Penyerahan tersangka dan barang bukti ini merupakan tahapan proses penanganan perkara dari penyidik setelah berkas perkara dinyatakan lengkap (status P21). Kewenangan penanganan perkara resmi beralih dari Tim Penyidik Kementerian Perdagangan kepada Jaksa Penuntut Umum (JPU) Kejati Jawa Barat melalui Koordinasi dan Pengawasan Penyidik Pegawai Negeri Sipil (Korwas PPNS) Polda Jawa Barat.

”Kementerian Perdagangan menyerahkan tersangka dan barang bukti kasus SPBU KM km 42 Kabupaten Karawang tersebut kepada JPU Kejati Jawa Barat melalui Korwas PPNS Polda Jawa Barat. Hal itu merupakan wujud keseriusan dari Kemendag dalam menindaklanjuti temuan yang telah diekspose Menteri Perdagangan Zulkifli Hasan pada 23 Maret 2024 lalu,”katanya, seperti dikutip Holopis, Jumat (8/11). 

Barang bukti tersebut berupa alat tambahan di SPBU. Diduga pemasangan alat tambahan di SPBU tersebut mempengaruhi hasil penakaran atau jumlah volume cairan bahan bakar minyak (BBM) yang diterima. Hal ini mengakibatkan kerugian pada masyarakat atau konsumen.

Rusmin menambahkan, perkara yang terjadi di SPBU ini merupakan hasil pengawasan Kementerian Perdagangan menjelang Hari Raya Besar Keagamaan (HBKN) pada Maret lalu. Hal ini kemudian menjadi dasar adanya dugaan tindak pidana metrologi legal. 

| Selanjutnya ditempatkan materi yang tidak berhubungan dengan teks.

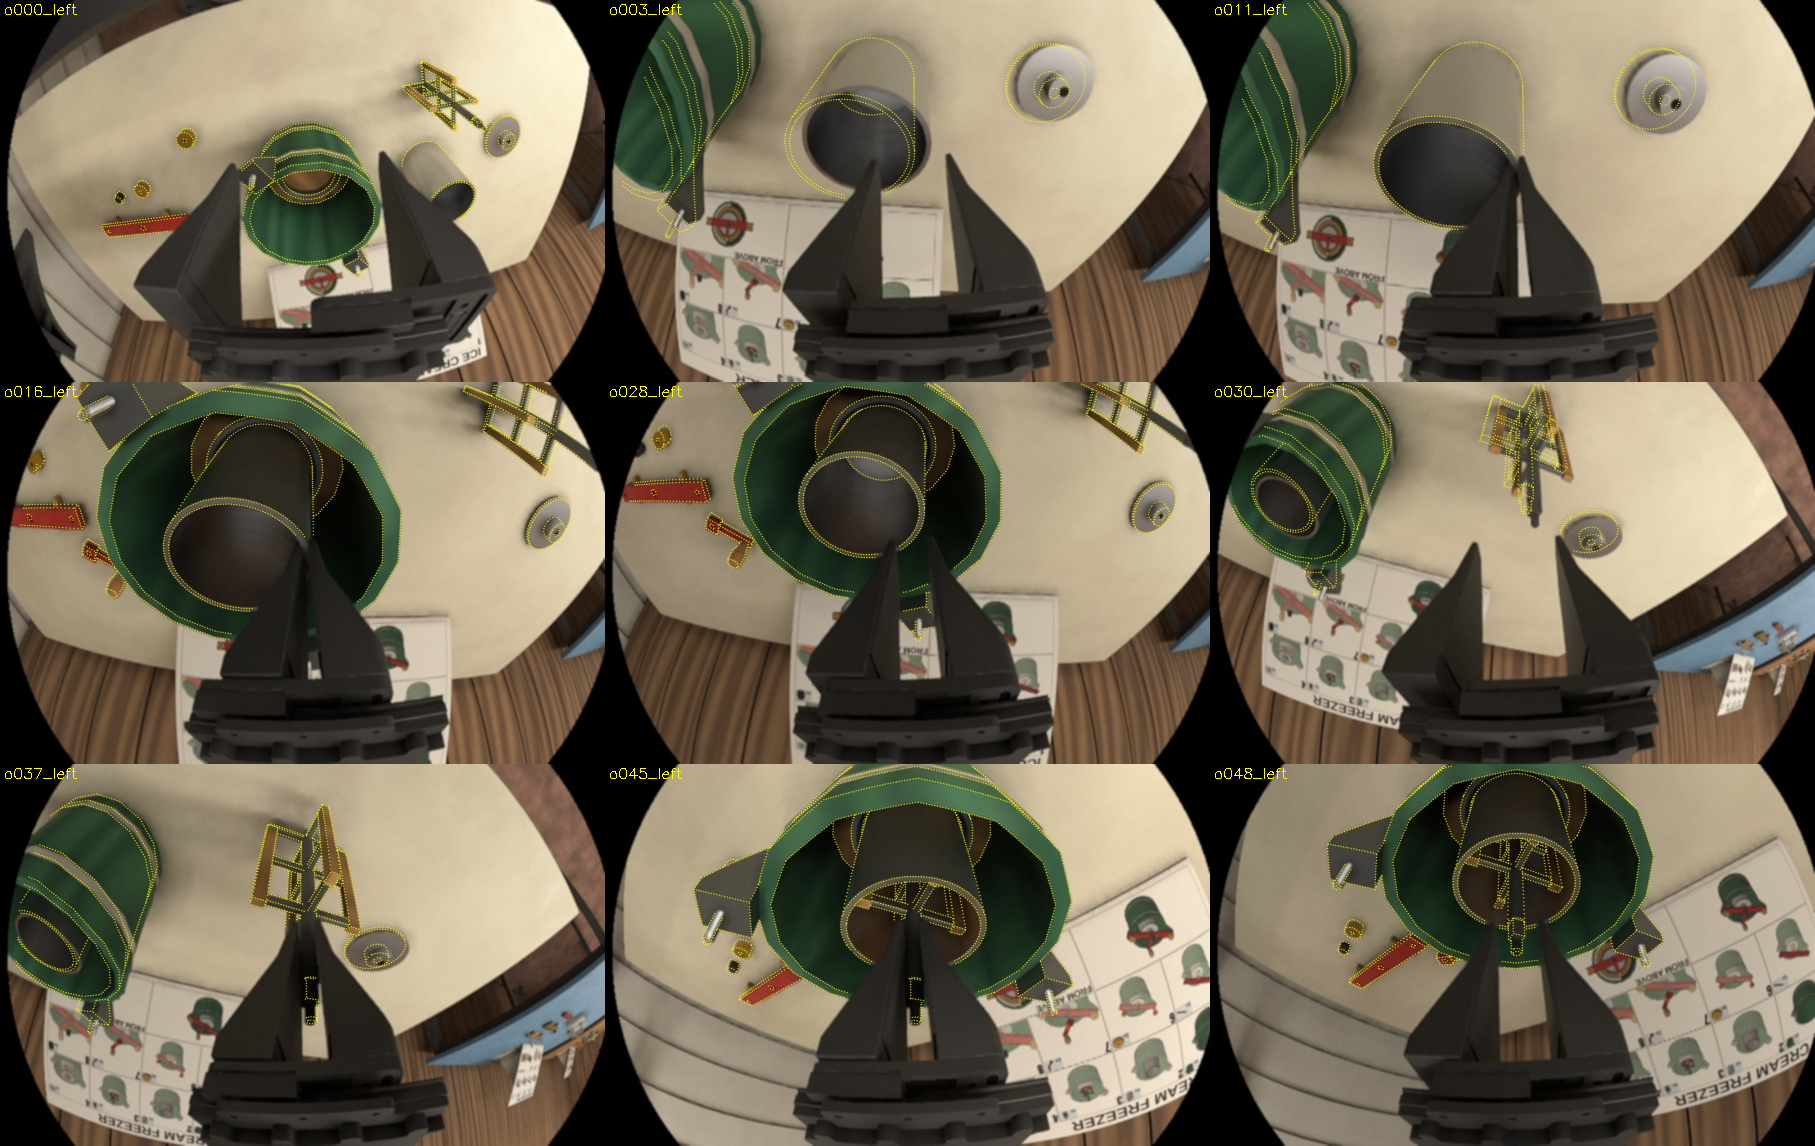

“Dari hasil pemeriksaan, terdapat bukti pidana dan patut diduga telah melanggar ketentuan yang diatur dalam undang-undang Nomor 2 Tahun 1981 tentang Metrologi Legal. Kemudian, dilakukan penyidikan guna membuat terang tindak pidana yang terjadi untuk menemukan tersangkanya,” tuturnya. 

Rusmin menerangkan, yang dilanggar yaitu pasal 27 ayat (1) dan ayat (2) UU Nomor 2 Tahun 1981 tentang Metrologi Legal yang terkait pemasangan alat ukur, alat penunjuk, atau alat lainnya sebagai tambahan pada alat-alat ukur, akar, atau timbang yang sudah ditera atau ditera ulang. Pelanggarannya dapat dikenakan sanksi pidana penjara satu tahun dan/atau denda setinggi -tingginya Rp1 juta.

”Tahun ini Ditjen PKTN sudah menangani empat perkara terkait metrologi legal. Hasilnya, satu perkara sudah diputuskan pengadilan dengan mempunyai kekuatan hukum tetap (inkracht), dua perkara sudah berstatus P21, dan satu perkara masih dalam proses penyidikan. Hal ini tentu tidak terlepas dari dukungan dan kerja sama dengan kepolisian dan kejaksaan,” terangnya.

Pengawasan metrologi legal adalah ujung tombak dalam meningkatkan supremasi hukum bidang metrologi legal di Indonesia. Pasal 36 UU Nomor 2 Tahun 1981 tentang Metrologi Legal mengamanatkan Ditjen PKTN sebagai instansi pemerintah yang ditugaskan untuk melakukan pembinaan, pengawasan, pengamatan, dan penyidikan terhadap tindak pidana yang diatur dalam UU tersebut.